Ordinal Regression: Parallel Lines Test

Hi All,

I'm analyzing survey results with many responses coming in the form of Likert scales. In this case, I actually have two Likert scale predictors (in the model as nominal variables) predicting my ordinal dependent variable. My two predictors each have five categories (levels on the scale). My dependent variable also has 5 levels.

My test is failing the proportional odds assumption so I've done two things to explore further. First I've run individual logistic regressions on each of the cutpoints in my dependent variable. These did not yield significant relationships for most IV-DV combinations (cells).

I also did the parallel lines test for each of category of my predictor variables (inputted as dummies) on my ordinal dependent variable. In most of these categories, the parallel lines test is failed (i.e. the proportional odds assumption is updheld). However, in a couple of these categories, I have no observations (nobody responded Very Poor or Poor on one of my predictor Likert scales). Thus I cannot get a parallel lines P-value for these categories.

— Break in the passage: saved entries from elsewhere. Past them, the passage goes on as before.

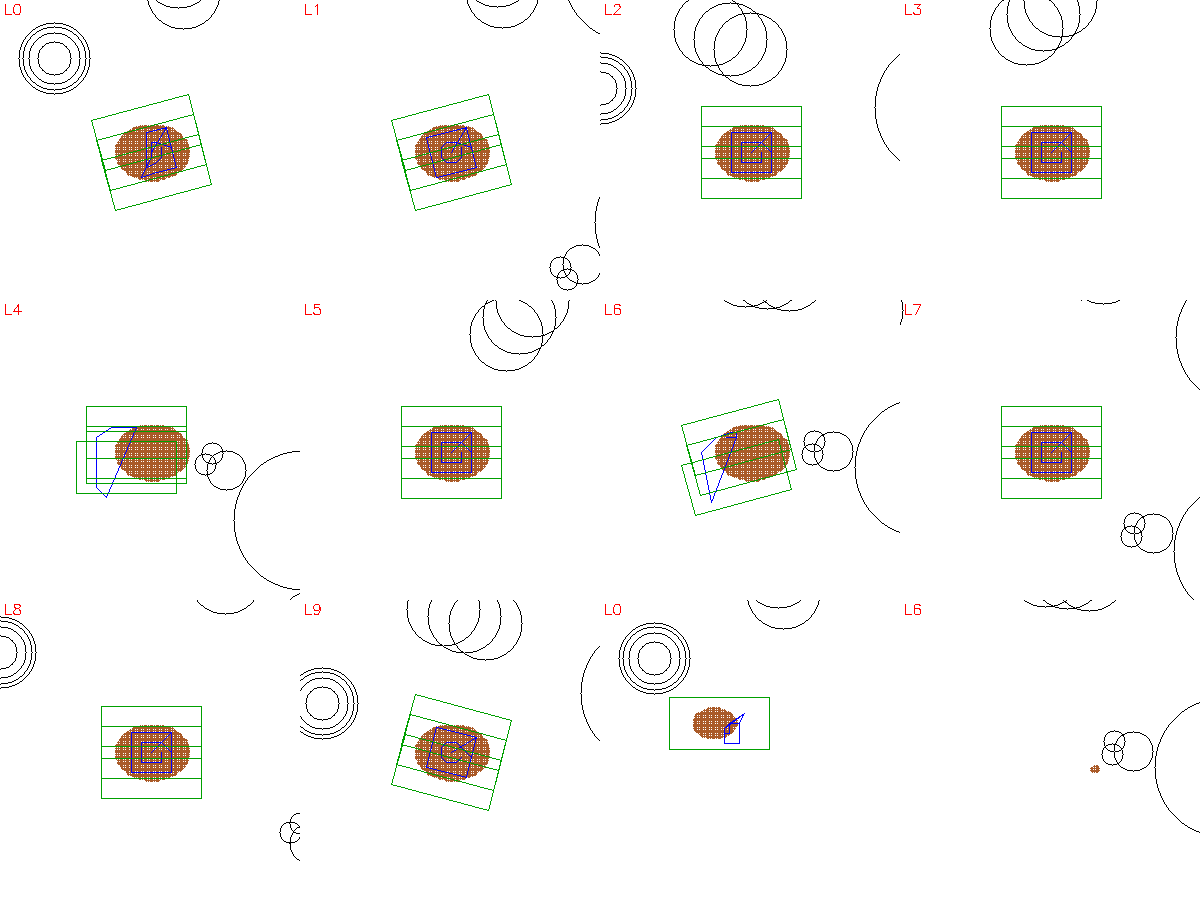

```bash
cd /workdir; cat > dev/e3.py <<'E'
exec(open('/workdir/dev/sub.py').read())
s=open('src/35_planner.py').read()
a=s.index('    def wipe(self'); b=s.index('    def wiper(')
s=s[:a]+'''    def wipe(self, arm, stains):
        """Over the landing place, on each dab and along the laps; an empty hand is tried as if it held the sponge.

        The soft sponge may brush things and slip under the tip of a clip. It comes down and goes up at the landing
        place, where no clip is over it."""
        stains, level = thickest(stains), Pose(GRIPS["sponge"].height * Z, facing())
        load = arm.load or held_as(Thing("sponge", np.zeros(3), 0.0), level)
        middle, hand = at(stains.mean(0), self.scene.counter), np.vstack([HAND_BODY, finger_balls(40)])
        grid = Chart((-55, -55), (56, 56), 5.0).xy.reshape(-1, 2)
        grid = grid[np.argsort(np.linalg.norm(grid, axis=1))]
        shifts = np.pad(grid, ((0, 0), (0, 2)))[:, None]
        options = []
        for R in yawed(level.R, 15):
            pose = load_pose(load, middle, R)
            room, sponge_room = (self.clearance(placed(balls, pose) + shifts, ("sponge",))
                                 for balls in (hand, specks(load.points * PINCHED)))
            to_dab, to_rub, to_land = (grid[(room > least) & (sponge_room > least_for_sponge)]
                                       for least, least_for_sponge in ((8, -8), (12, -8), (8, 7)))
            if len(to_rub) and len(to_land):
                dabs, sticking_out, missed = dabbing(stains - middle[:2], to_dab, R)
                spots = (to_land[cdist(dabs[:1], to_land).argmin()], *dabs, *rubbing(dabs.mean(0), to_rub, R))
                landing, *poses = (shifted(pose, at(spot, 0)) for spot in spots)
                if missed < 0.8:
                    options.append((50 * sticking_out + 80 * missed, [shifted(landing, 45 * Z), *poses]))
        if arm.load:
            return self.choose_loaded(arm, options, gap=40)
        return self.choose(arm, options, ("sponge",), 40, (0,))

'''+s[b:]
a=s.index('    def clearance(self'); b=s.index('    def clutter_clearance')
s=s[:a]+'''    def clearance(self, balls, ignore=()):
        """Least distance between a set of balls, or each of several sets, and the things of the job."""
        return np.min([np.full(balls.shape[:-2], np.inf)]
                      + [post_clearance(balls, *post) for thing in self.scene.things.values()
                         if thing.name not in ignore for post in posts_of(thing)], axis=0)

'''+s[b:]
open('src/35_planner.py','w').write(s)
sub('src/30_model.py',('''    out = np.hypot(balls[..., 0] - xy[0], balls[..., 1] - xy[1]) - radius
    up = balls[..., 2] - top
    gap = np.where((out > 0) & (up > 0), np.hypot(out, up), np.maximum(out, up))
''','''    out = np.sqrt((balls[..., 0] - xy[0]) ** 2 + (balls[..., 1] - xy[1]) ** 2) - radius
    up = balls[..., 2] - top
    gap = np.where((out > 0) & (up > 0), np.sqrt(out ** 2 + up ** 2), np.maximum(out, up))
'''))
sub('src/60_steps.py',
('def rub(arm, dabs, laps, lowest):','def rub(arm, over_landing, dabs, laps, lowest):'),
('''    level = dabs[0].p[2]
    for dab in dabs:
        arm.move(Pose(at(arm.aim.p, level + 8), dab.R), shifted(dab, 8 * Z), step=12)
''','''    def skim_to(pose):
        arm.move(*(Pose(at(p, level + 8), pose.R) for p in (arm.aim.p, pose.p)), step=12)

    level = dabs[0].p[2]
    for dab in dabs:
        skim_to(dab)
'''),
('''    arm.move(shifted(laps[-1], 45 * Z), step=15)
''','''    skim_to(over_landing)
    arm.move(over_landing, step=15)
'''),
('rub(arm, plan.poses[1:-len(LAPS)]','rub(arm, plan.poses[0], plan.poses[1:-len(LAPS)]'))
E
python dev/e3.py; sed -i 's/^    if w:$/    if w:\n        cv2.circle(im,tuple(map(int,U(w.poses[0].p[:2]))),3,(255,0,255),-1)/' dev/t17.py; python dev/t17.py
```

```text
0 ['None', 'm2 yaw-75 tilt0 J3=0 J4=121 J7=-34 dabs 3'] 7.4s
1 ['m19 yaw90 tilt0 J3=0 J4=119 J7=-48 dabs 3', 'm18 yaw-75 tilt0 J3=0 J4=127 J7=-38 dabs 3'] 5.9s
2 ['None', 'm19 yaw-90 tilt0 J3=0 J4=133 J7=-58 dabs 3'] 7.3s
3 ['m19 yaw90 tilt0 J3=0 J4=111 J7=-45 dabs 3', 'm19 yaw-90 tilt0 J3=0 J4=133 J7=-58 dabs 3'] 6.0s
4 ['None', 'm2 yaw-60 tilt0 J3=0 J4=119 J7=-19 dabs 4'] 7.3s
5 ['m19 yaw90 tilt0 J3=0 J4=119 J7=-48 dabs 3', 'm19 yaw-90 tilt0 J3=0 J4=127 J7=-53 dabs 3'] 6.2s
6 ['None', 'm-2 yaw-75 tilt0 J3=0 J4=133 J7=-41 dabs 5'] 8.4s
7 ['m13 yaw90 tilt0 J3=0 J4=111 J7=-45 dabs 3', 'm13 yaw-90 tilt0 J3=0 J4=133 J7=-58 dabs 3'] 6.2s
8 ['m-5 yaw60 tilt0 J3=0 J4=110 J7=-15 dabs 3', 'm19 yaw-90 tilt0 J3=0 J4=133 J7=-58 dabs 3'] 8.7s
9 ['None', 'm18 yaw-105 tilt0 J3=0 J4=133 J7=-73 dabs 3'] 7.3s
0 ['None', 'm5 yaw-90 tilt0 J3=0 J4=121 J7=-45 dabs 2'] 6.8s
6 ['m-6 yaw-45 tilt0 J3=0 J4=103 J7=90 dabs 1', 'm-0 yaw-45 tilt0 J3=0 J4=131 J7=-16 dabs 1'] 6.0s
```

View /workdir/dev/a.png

I guess that these categories are what's causing my full model to fail the parallel lines test. My question is whether, since nobody responded Very Poor or Poor, I can report odds ratios from my full model without fear that these predictor categories will throw off the results.

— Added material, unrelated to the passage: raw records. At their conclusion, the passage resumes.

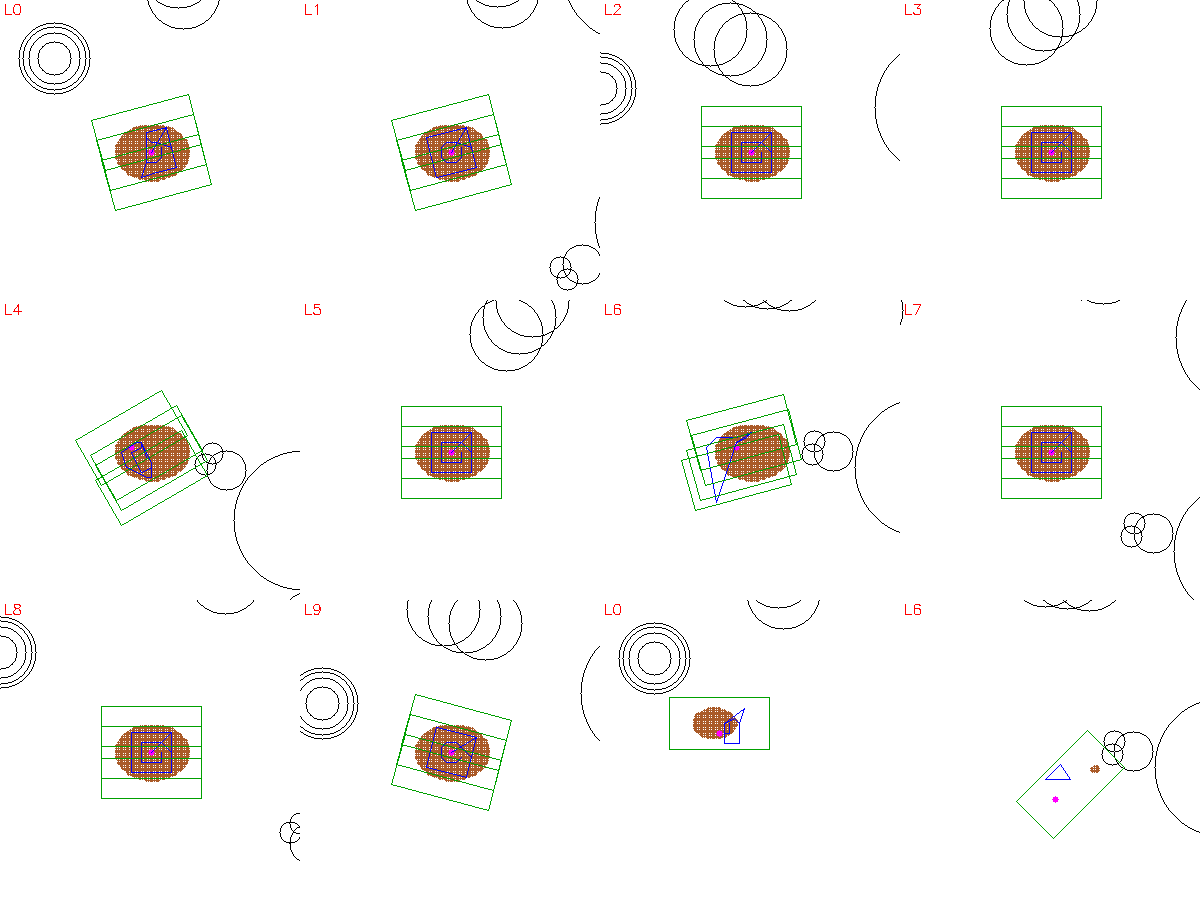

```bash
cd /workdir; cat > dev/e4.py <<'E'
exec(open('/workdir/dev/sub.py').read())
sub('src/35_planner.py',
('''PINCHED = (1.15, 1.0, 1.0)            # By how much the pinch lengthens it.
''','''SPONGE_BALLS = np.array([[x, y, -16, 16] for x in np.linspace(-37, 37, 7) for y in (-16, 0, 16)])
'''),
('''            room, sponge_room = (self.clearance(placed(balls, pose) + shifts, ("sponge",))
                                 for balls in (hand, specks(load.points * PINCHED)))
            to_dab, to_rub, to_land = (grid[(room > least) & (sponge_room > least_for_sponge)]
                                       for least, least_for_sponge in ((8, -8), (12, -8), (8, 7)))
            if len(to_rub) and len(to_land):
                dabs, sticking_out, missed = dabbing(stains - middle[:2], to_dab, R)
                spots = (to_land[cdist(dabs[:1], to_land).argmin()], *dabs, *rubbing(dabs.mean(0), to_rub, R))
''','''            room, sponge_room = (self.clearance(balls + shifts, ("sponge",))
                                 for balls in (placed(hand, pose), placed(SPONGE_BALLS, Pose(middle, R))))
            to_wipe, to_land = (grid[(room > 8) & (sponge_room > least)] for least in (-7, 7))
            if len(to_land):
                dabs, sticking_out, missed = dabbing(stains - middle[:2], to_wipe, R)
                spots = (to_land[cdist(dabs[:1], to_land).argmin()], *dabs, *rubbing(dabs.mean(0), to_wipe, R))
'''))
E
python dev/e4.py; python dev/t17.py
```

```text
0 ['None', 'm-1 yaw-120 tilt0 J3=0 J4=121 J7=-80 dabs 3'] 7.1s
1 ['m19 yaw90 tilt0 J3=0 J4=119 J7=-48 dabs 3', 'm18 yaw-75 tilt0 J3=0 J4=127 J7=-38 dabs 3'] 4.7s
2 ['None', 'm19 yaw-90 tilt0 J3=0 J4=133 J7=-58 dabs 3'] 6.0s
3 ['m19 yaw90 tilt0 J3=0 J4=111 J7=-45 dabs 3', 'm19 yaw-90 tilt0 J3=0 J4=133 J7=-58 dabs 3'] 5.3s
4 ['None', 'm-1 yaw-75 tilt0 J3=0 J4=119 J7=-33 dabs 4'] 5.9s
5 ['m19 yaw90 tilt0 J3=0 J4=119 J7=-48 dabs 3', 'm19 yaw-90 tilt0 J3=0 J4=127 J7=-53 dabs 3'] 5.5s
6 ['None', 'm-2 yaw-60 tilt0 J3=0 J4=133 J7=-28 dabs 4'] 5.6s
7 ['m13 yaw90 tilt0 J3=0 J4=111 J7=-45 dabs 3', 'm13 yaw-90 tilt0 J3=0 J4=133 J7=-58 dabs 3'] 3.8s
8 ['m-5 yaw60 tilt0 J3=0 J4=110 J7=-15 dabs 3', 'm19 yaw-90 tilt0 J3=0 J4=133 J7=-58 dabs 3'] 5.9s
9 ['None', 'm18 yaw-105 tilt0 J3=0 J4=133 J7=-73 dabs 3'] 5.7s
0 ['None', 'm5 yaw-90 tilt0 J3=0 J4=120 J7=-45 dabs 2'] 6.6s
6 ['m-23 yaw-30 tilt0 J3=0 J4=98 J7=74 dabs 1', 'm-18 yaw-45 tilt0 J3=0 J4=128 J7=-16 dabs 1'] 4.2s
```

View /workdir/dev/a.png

Many thanks to whoever might take the time to answer this question. I would appreciate it tremendously. Have a nice day All!


TS Contributor
I think you are on the right track with your two checks. You would want to look at the estimates of an ordered logit model without the proportional odds constraint, a so-called generalized ordered logit model. I suspect that this is what you tried with the separate logistic regressions. However, you should in that case not use the catories of your dependent variable, but create a new dependent variable for each logistic regression indicating whether the value of y is less than or equal to the outcome category of interest. In fact, the Brant test uses exactly that method of approximating the generalized ordered logit model. The test of interest is whether or not the coefficients of the explanatory variables are equal across logit models, not whether these coeficients are themselves signficant. Much of the work behind the Brant test is not so much getting the estimates, but getting the variance covariance matrix right.

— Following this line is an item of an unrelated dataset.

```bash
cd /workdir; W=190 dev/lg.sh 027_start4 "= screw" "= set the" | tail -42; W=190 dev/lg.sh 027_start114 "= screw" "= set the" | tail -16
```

You are also on the right track when you wanted to see the test for each variable separately. However, you should not do this by estimating ordered logit models with only one variable at the time. Instead you should use the Brant test to also report these separate tests based on the full model. In Stata you would use the -brant- command with the -detail- option, which will output both the estimates of the generalized ordered logit model and the tests for each variable separately. The -brant- command is part of the spost package.
Hi maartenbuis,

Thanks so much for the response.

The two things you mentioned are actually what I did. My description was probably unclear then, which led to the confusion.

What I've done to arrive at these results is to run separate logistic regressions with new dependent variables, each indicating whether Y is less than each of my DV categories (excluding the bottom one). So my DV's were level 2 or above vs. not; level 3 or above vs. not; etc.

On the seconf point, I've also done what I believ you said. I estimated ordinal regression models, not logit ones, for my dependent variable (a scale item). My predictors (also scale items) were coded as individual dummies for each level on my predictor scales. So: a 1 for level 2 and a 0 for all other levels; a 1 for level 3 and a 0 for all other levels; etc.

My question is whether the fact that it is the bottom categories of the predictor variable that are causing the parallel lines test to fail, and if the reason is that there are no observations in these categories (levels), if I can still use the overall odd's ratios from my full model.

Thanks again for your help. And have a nice day.


TS Contributor
I don't think that the empty categories in your predictor variable is a problem; it just means that the indicator variables for those categories will automatically drop out of the model and thus cannot cause any problems with the proportional odds assumption.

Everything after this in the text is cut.